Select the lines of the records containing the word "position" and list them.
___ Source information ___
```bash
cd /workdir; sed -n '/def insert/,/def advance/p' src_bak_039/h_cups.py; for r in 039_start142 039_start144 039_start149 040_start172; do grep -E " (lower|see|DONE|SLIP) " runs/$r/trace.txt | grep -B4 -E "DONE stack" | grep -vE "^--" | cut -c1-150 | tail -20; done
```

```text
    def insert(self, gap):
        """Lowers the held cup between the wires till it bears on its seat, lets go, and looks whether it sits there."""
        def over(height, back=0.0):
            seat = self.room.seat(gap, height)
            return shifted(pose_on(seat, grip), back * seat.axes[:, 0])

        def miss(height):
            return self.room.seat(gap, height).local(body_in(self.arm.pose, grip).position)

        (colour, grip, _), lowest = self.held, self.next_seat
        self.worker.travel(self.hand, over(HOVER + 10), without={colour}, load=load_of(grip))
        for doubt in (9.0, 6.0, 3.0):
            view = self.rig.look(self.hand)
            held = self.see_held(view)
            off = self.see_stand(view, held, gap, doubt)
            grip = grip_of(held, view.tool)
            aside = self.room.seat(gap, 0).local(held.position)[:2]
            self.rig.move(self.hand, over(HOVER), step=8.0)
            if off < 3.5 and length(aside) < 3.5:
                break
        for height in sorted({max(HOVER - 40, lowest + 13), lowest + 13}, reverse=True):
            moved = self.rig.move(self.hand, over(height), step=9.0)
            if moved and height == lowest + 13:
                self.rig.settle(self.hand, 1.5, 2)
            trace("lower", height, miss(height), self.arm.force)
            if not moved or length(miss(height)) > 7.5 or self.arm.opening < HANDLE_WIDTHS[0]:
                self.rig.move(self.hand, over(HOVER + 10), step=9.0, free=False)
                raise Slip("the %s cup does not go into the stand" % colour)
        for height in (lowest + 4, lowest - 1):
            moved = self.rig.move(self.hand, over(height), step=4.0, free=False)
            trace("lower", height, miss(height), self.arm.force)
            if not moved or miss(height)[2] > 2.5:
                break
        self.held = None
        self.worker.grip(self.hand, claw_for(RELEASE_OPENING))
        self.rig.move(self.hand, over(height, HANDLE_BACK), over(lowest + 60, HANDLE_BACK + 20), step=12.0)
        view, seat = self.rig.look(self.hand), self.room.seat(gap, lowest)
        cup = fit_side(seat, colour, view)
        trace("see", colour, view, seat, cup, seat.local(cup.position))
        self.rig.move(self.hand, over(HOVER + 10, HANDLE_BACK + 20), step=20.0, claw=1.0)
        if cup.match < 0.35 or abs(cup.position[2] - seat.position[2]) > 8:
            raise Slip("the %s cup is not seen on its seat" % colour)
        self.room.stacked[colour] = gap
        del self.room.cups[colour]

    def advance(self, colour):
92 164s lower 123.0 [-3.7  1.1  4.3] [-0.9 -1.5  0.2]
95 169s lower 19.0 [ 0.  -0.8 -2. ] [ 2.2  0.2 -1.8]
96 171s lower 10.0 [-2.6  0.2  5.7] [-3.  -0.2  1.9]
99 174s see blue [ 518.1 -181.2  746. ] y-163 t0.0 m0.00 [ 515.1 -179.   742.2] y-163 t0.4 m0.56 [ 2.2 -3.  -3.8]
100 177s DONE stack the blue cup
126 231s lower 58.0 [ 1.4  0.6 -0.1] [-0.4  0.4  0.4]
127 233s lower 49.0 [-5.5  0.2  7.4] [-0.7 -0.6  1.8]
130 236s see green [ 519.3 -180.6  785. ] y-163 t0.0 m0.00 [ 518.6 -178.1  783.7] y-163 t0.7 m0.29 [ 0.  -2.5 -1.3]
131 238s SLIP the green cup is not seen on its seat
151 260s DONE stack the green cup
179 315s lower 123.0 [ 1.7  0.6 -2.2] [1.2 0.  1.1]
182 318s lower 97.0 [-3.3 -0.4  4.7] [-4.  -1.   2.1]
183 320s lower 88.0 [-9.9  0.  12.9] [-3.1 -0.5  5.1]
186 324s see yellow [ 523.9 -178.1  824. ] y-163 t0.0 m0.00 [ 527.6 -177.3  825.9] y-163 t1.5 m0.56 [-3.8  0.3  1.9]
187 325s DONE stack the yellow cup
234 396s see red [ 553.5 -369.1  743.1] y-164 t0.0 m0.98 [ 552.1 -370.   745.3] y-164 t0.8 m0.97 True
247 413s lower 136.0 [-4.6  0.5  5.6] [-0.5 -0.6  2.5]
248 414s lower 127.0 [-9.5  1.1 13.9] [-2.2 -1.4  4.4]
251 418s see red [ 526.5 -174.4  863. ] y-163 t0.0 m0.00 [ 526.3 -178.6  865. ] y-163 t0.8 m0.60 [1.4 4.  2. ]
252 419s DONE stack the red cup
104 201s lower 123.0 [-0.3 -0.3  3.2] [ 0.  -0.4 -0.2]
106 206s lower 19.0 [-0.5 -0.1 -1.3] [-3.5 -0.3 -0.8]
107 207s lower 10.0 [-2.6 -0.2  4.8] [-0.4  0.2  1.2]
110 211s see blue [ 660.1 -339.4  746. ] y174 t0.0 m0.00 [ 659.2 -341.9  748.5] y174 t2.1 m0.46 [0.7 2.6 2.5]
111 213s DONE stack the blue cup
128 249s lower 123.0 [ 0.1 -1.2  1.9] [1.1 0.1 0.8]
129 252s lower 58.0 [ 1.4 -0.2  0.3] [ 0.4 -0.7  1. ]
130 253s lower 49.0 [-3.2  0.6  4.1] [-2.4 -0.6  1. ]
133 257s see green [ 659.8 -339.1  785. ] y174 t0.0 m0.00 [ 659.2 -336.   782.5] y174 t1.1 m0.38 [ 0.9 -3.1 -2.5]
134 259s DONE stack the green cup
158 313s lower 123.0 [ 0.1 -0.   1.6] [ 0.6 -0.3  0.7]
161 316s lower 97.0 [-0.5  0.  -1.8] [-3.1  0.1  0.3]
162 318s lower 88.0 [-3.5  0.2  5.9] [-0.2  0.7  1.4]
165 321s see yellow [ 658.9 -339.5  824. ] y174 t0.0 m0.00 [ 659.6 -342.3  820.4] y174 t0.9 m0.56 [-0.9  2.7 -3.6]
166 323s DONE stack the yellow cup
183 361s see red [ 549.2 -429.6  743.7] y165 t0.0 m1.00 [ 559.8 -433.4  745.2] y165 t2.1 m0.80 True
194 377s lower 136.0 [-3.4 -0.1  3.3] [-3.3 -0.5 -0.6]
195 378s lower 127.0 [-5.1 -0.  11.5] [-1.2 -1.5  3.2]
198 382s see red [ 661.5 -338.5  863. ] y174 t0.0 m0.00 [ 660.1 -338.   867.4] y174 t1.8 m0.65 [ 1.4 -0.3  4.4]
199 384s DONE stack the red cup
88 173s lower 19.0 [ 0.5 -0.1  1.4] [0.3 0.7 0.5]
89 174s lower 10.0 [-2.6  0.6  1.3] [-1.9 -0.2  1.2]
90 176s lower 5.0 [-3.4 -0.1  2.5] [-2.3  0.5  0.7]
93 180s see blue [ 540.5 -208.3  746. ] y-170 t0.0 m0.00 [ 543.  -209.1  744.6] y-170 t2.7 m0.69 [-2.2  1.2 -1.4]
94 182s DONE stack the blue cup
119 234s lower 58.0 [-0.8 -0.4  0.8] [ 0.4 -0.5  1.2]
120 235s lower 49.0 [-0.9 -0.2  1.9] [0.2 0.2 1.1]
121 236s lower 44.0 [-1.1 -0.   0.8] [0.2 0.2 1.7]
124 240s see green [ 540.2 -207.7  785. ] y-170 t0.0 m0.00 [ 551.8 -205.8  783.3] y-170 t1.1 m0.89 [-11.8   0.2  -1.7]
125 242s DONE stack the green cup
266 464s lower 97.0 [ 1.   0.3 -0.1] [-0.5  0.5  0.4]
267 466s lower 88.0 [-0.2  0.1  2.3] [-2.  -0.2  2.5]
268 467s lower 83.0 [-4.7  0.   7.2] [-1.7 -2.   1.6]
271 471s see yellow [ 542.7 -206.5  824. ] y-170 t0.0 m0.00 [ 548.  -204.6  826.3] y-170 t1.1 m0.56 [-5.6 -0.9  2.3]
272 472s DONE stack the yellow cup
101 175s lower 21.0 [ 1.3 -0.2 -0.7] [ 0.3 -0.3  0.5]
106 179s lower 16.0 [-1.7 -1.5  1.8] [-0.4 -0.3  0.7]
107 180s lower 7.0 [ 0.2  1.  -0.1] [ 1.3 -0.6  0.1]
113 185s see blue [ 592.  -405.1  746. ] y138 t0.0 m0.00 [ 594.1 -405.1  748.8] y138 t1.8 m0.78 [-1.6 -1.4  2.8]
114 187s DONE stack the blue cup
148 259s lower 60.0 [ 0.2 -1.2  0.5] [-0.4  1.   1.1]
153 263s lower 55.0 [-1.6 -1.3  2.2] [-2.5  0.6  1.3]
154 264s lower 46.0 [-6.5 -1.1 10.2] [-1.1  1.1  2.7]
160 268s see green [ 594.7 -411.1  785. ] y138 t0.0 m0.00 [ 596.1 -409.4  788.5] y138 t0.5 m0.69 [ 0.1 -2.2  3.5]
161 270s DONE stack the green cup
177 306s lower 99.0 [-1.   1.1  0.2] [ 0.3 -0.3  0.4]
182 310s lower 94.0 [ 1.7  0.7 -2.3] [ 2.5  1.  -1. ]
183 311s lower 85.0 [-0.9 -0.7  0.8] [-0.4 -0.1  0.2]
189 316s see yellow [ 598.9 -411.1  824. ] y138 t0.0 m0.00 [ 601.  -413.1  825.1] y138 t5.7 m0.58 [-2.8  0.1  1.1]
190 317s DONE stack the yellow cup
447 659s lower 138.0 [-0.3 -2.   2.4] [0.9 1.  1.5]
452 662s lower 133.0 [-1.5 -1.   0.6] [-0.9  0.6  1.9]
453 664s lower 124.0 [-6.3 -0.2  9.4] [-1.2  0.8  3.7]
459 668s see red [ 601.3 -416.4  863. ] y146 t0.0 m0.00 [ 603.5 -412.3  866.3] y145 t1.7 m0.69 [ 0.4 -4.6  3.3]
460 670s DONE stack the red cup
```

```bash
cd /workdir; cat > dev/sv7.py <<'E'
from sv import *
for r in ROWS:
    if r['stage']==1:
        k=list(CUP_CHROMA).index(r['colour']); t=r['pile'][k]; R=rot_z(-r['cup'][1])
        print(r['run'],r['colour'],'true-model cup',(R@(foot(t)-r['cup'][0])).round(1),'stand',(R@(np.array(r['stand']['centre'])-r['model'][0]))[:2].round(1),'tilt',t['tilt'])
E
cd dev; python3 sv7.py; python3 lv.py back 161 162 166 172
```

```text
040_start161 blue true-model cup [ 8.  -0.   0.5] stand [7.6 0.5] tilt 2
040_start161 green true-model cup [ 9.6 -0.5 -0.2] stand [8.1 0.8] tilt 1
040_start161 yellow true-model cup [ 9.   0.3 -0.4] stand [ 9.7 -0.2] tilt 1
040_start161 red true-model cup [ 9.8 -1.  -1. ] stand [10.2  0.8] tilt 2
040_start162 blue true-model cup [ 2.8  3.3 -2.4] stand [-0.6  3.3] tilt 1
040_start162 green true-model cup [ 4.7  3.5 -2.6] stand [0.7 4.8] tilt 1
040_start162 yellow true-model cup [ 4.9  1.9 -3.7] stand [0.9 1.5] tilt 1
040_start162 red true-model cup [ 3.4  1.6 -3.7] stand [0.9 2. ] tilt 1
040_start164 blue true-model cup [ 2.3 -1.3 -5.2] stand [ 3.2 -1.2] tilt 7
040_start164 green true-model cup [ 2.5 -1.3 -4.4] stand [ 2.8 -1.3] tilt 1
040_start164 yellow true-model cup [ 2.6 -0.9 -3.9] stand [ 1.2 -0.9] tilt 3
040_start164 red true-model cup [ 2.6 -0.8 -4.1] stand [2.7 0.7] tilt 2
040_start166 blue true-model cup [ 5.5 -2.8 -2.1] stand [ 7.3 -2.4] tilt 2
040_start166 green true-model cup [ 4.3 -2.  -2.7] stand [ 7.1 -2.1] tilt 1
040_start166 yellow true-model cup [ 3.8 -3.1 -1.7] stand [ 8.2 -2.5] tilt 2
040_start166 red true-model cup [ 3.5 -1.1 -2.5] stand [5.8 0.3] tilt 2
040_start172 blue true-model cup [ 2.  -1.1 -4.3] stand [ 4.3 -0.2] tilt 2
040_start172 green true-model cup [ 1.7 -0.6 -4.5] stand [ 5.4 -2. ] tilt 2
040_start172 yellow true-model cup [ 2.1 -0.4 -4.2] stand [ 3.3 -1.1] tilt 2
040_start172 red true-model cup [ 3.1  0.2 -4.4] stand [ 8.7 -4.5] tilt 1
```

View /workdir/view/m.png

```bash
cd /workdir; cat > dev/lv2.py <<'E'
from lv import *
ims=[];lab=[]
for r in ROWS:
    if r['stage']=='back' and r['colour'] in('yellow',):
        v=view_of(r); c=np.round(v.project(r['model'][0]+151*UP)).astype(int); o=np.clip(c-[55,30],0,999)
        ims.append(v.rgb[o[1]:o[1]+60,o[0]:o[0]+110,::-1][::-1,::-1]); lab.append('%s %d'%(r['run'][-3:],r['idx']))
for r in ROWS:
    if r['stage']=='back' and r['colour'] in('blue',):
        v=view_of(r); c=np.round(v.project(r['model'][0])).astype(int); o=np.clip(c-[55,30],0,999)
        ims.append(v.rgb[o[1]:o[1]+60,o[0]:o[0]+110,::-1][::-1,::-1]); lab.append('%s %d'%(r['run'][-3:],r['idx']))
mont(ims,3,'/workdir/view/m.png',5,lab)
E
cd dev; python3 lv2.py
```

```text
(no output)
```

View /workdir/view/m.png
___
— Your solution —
            return self.room.seat(gap, height).local(body_in(self.arm.pose, grip).position)
            aside = self.room.seat(gap, 0).local(held.position)[:2]
        trace("see", colour, view, seat, cup, seat.local(cup.position))
        if cup.match < 0.35 or abs(cup.position[2] - seat.position[2]) > 8:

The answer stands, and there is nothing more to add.